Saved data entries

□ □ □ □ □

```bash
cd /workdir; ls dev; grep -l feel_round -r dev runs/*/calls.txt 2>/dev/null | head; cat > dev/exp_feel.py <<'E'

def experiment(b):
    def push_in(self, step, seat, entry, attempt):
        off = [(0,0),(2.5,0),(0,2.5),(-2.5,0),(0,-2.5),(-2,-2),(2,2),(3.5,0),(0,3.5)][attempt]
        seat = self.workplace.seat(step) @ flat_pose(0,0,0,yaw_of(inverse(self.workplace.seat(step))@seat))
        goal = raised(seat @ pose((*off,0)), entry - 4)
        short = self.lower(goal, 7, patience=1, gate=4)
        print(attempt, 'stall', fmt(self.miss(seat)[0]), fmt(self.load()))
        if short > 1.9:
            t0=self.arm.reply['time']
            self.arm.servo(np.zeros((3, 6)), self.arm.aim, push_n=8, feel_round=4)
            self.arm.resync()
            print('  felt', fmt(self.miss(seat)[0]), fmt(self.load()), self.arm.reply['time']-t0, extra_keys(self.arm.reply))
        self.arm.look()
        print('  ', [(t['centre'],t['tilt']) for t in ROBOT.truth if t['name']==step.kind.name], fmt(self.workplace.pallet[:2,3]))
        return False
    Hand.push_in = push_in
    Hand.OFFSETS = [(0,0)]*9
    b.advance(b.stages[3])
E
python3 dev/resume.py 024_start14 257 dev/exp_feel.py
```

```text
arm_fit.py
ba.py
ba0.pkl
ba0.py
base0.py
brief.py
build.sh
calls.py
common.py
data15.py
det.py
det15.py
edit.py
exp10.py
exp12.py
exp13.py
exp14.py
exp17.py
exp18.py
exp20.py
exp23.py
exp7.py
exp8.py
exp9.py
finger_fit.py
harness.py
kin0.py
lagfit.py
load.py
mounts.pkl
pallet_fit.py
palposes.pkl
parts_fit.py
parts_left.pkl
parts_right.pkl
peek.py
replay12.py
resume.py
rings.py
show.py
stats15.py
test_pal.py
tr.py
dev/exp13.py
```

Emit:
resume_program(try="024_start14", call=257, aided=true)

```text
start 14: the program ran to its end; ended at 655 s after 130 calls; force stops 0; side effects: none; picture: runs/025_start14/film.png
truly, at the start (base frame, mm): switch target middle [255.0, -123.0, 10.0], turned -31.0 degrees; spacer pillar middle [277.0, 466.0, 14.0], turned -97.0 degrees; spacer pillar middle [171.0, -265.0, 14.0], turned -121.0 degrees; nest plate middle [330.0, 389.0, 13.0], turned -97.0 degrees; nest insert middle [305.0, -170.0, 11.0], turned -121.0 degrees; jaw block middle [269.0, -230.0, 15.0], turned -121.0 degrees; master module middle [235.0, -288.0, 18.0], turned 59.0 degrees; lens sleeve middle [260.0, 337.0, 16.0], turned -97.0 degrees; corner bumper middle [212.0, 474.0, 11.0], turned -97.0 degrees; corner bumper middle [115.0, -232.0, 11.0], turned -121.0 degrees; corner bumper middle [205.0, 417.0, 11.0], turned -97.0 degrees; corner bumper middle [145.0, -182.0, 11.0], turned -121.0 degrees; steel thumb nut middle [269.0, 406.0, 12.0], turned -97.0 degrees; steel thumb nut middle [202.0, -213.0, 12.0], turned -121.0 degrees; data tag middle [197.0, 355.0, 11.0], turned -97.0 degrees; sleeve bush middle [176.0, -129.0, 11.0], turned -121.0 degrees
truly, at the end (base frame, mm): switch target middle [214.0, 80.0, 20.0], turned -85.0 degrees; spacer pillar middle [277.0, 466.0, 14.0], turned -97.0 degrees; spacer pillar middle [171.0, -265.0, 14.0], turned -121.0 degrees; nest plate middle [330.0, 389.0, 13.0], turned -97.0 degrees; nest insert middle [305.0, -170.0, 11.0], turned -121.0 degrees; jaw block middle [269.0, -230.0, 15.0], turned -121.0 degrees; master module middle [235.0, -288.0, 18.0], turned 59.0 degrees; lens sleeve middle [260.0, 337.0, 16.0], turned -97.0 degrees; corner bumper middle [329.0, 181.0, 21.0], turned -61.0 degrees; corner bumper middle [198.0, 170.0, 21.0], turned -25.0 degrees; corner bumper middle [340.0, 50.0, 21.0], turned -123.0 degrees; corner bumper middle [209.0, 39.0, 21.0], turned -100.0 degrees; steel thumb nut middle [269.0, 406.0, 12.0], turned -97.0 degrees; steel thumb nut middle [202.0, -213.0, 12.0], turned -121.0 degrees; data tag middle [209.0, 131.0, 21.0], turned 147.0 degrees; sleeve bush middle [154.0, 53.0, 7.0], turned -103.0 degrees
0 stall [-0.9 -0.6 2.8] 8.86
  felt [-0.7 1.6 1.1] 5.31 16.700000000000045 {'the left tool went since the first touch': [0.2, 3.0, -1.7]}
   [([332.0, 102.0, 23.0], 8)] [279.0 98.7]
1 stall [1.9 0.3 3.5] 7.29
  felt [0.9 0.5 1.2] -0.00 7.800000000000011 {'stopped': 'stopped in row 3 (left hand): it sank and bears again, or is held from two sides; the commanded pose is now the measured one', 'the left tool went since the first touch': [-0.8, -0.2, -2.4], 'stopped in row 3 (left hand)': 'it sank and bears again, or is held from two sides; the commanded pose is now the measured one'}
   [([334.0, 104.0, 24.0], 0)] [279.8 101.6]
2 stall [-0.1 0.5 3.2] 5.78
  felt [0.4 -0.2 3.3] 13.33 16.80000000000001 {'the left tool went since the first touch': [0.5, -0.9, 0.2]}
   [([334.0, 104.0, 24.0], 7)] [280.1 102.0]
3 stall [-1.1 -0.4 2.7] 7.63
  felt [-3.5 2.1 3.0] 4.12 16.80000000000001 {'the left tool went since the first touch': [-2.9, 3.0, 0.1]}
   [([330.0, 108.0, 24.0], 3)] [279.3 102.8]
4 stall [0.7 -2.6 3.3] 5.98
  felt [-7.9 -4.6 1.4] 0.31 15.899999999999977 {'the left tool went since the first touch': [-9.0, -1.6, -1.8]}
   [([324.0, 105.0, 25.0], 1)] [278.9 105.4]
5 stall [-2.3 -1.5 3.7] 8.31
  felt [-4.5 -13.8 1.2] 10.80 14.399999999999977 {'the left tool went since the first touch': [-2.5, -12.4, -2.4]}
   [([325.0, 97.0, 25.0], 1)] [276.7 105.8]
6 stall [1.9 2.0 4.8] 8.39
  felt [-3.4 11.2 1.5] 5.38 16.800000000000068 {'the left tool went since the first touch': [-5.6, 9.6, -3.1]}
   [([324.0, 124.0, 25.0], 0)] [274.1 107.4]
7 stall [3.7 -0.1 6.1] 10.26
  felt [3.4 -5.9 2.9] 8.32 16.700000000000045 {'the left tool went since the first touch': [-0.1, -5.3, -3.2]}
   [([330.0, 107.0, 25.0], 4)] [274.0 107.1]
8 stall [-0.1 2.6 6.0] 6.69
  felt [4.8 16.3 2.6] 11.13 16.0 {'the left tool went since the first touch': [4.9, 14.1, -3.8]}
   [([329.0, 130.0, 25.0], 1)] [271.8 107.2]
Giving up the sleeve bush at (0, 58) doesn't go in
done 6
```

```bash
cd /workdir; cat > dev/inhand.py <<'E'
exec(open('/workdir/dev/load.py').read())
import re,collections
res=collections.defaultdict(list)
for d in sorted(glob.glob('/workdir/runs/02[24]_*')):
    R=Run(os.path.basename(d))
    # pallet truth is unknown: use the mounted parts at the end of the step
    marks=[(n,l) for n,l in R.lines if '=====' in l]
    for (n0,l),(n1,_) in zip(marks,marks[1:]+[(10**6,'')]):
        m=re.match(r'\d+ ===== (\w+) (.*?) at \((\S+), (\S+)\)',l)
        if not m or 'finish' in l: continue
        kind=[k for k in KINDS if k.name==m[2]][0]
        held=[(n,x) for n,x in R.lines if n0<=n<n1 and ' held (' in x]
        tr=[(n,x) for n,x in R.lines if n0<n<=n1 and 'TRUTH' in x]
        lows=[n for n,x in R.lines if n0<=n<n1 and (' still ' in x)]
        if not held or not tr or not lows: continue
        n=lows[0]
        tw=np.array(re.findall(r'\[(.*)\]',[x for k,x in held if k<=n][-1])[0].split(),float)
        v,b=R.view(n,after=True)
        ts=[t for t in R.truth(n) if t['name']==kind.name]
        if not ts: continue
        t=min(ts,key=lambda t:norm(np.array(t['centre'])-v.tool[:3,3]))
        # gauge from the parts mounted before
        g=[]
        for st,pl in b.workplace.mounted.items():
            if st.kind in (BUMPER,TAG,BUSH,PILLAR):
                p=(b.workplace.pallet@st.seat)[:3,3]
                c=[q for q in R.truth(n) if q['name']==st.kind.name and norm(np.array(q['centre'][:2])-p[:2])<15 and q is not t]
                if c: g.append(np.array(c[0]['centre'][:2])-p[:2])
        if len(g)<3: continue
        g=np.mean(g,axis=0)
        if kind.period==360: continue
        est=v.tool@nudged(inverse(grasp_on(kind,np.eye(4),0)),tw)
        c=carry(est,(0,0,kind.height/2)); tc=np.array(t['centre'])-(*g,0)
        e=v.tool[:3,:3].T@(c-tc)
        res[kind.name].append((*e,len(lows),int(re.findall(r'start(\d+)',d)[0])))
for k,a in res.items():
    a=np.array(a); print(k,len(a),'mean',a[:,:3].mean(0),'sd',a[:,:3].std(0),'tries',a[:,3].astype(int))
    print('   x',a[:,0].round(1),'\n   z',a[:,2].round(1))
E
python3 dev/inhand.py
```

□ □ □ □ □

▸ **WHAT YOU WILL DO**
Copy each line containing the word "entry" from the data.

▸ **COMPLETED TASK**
    def push_in(self, step, seat, entry, attempt):
        goal = raised(seat @ pose((*off,0)), entry - 4)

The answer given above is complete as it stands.